In February, Paul used Senate rules to force his colleagues into a grueling Super Bowl weekend of votes, as he worked to derail a $95 billion foreign aid bill. "I think we should stay here as long as it takes,” said Paul. “If it takes a week or a month, I’ll force them to stay here to discuss why they think the border of Ukraine is more important than the US border.”

Don't expect a Majority Leader Paul to ditch the filibuster -- he's been a hardy user of the legislative delay tactic. In 2013, he spoke for 13 hours to fight the nomination of John Brennan as CIA director. In 2015, he orated for 10-and-a-half-hours to oppose extension of the Patriot Act

Rand Paul amid his 10 1/2 hour filibuster in 2015

Among the general public, Paul is probably best known as Capitol Hill's chief tormentor of Dr. Anthony Fauci, who was director of the National Institute of Allergy and Infectious Disease during the Covid-19 pandemic. Paul says the evidence indicates the virus emerged from China's Wuhan Institute of Virology. He's accused Fauci and other members of the US government public health apparatus of evading questions about their funding of the Chinese lab's "gain of function" research, which takes natural viruses and morphs them into something more dangerous. Paul has pointedly said that Fauci committed perjury in congressional hearings and that he belongs in jail "without question."   

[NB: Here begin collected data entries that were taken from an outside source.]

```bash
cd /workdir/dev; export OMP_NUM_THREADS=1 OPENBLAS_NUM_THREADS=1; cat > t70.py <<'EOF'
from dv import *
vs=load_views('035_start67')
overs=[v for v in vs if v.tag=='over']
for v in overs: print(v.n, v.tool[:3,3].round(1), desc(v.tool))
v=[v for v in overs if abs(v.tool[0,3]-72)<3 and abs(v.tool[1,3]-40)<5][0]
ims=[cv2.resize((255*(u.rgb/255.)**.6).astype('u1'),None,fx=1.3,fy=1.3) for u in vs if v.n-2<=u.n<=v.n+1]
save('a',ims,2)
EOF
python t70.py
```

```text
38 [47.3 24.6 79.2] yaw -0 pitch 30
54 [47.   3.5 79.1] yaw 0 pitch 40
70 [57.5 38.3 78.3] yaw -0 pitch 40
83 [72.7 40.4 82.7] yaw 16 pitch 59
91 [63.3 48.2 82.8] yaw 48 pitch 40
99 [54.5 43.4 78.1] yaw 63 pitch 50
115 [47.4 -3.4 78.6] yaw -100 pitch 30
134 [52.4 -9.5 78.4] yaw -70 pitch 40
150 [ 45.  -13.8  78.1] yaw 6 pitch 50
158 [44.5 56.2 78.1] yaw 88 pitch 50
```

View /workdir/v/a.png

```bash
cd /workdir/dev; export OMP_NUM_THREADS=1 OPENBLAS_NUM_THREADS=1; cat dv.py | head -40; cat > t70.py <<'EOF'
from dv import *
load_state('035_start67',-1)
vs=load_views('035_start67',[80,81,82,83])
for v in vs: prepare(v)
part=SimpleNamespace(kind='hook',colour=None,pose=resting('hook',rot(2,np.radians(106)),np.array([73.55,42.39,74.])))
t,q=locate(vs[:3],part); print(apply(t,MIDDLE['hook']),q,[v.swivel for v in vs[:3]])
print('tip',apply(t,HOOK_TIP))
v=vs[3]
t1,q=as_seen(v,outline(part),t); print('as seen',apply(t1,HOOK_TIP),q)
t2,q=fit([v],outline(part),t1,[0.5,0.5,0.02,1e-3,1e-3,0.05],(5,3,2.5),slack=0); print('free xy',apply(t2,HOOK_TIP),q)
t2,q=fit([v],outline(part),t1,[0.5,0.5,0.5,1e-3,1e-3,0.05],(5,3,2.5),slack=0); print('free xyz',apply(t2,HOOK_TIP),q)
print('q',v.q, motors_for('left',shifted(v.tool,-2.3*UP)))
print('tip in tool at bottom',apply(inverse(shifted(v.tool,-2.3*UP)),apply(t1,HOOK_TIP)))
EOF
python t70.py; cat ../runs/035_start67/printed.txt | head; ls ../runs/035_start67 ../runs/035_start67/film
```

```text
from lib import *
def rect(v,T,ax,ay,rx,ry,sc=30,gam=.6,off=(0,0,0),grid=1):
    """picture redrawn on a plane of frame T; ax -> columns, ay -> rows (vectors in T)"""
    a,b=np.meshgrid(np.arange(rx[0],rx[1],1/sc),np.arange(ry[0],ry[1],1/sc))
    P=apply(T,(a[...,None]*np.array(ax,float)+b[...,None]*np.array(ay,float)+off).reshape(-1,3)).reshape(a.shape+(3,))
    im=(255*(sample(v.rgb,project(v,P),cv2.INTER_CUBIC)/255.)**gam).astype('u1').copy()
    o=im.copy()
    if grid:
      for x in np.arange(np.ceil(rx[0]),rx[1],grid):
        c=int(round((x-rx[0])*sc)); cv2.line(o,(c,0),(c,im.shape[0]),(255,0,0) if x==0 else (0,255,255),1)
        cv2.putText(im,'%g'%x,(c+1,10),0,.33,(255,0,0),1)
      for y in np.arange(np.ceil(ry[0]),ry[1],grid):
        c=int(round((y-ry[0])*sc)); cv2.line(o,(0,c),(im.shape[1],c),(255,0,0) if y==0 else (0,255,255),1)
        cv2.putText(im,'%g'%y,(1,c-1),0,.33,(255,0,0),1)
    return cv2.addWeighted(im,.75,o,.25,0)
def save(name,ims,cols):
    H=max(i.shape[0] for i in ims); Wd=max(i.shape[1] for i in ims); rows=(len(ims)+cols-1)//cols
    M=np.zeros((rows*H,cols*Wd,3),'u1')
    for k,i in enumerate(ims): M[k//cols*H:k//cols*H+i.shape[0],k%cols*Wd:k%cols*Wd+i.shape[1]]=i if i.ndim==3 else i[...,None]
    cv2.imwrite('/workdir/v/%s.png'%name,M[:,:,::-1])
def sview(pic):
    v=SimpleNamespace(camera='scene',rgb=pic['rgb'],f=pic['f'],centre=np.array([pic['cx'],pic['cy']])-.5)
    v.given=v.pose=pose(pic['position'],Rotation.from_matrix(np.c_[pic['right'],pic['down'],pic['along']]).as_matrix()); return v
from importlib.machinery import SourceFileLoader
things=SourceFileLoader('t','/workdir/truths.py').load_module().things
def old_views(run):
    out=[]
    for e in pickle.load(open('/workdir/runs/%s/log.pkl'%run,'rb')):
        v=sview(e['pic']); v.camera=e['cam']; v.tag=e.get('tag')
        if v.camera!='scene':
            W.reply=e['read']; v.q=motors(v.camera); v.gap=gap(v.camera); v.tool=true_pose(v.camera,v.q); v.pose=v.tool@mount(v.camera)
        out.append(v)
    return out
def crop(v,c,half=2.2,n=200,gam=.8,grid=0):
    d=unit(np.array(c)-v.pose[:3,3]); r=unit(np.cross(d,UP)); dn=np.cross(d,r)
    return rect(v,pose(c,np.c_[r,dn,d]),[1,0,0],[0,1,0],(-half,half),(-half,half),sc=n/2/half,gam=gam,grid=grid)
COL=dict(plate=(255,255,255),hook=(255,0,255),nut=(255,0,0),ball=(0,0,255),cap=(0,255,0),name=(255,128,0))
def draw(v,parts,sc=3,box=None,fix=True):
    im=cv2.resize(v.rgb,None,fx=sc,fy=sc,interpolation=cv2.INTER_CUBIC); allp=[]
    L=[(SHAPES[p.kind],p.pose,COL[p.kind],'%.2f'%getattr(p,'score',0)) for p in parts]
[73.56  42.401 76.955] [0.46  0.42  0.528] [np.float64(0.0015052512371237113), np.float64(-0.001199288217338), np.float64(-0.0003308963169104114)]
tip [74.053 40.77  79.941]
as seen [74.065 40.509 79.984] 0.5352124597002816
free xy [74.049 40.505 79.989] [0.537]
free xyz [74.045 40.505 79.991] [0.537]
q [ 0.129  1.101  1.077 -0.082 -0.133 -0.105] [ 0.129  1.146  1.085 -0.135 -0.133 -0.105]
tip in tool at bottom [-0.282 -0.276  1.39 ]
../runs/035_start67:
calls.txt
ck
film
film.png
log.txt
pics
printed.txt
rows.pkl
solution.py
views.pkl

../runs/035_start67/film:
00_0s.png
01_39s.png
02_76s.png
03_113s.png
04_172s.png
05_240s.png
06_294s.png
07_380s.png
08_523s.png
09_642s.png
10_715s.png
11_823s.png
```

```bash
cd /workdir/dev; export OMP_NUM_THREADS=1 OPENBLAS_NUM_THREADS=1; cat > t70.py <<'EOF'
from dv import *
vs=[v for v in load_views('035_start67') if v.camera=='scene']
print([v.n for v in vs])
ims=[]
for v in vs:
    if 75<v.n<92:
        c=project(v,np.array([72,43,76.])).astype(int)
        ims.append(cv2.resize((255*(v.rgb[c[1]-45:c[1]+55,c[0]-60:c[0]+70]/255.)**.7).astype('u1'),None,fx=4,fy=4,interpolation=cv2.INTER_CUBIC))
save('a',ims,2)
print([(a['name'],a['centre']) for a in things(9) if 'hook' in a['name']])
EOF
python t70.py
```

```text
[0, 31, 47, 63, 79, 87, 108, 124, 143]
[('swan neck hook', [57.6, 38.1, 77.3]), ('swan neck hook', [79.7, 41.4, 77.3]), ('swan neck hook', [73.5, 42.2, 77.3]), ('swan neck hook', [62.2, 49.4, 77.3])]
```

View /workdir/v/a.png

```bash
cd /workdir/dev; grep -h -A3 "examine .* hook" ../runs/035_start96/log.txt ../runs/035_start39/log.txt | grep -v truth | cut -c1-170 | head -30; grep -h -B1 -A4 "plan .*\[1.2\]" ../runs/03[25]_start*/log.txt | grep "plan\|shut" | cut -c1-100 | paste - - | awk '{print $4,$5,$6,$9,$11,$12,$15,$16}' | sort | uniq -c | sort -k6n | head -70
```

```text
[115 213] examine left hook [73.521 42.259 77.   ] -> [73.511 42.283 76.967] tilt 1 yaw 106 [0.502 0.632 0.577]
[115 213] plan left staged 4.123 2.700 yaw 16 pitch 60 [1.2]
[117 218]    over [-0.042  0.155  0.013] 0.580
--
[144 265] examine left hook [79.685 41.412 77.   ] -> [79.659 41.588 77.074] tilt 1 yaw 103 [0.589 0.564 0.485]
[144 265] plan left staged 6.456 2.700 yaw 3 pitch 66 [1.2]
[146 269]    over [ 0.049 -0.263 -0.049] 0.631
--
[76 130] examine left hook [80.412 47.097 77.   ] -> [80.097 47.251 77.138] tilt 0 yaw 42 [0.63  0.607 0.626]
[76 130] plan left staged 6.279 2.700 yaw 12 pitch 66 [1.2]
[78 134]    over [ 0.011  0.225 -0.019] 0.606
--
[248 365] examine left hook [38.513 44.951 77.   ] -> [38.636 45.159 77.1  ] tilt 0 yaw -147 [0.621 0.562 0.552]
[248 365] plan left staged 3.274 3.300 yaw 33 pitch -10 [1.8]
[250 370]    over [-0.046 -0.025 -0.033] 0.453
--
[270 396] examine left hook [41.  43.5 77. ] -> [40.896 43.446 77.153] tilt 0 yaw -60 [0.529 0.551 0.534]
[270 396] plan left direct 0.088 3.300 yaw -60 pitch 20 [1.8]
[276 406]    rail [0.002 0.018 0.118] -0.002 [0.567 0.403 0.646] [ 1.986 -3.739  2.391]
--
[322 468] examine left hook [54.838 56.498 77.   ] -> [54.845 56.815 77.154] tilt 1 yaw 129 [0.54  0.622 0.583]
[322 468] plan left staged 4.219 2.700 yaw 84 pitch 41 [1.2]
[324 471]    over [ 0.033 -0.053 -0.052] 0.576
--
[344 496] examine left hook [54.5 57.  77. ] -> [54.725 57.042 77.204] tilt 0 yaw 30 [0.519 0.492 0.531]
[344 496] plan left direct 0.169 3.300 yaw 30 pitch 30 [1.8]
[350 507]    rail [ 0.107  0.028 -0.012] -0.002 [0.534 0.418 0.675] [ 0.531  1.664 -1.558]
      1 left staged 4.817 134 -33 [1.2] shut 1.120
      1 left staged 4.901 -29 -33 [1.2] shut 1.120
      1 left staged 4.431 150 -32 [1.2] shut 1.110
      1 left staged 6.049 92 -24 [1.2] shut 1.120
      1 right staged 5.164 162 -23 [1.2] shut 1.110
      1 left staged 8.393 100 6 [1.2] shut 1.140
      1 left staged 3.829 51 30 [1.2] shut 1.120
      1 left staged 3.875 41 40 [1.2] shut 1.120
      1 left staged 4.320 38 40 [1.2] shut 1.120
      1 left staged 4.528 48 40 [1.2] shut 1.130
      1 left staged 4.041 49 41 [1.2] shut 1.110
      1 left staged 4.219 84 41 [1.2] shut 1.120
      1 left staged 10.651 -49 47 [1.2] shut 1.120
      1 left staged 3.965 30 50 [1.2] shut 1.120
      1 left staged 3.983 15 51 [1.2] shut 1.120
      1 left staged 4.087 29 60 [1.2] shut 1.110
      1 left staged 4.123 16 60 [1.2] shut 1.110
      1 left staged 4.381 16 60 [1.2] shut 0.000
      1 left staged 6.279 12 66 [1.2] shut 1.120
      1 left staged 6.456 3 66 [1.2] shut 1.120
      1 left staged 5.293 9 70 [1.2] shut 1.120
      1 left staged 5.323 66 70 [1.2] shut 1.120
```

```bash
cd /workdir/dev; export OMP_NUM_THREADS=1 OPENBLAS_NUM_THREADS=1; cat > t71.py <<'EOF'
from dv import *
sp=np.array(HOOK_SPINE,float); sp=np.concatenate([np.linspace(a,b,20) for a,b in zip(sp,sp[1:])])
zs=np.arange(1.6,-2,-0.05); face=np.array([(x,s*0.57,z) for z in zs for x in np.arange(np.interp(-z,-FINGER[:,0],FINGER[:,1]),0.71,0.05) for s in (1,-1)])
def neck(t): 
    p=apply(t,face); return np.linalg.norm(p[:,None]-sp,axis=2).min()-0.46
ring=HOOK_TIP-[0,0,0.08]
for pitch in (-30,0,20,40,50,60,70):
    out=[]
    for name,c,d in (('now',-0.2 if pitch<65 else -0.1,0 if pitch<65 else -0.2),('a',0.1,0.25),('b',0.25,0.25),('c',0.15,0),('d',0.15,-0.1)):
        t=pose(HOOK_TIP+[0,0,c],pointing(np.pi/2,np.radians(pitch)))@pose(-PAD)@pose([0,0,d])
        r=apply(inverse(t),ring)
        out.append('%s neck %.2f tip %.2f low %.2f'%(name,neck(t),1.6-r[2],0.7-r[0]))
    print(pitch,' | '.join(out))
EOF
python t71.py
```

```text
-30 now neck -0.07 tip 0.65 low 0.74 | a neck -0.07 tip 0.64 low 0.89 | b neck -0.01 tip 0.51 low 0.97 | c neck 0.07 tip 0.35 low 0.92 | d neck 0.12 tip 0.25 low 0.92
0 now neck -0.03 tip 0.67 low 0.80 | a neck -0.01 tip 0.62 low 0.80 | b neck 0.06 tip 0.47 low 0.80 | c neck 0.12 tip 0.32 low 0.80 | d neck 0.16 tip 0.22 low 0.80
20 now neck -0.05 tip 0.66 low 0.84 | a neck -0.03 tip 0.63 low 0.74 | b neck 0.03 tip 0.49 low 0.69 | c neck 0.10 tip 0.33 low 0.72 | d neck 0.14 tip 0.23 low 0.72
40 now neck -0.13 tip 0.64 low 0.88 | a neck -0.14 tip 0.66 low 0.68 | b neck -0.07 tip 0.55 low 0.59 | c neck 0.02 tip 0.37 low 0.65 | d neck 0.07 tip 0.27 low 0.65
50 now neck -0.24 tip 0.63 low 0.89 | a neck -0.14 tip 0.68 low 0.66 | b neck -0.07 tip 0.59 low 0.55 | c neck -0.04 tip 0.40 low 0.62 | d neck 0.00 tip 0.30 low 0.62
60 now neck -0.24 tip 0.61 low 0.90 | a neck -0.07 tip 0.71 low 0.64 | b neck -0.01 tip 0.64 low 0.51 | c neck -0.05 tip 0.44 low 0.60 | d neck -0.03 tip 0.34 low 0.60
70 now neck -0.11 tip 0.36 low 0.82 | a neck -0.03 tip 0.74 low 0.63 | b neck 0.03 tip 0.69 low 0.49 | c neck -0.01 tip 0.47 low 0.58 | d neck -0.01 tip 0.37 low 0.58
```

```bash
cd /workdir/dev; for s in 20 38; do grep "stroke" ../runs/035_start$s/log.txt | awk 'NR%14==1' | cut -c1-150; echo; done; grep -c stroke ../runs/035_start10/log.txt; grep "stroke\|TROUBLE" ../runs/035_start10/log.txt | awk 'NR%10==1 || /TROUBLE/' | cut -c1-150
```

Musk is neither the only nor the first noteworthy figure to back Paul for party leader. Just hours after McConnell announced his upcoming step-down from leadership, independent 2024 presidential candidate Robert F. Kennedy, Jr voiced his support: 

In a testament to the extent to which the establishment recoils at the libertarian-minded Paul, mainstream media outlets -- which have been quick to report on other developments in the majority leader race -- pretended not to notice that Paul had signaled his interest in the job. More than 24 hours after Paul's test-the-waters tweet-fest began, not a single major outlet had brought it to the attention of their audience. 

That may be his strongest endorsement yet.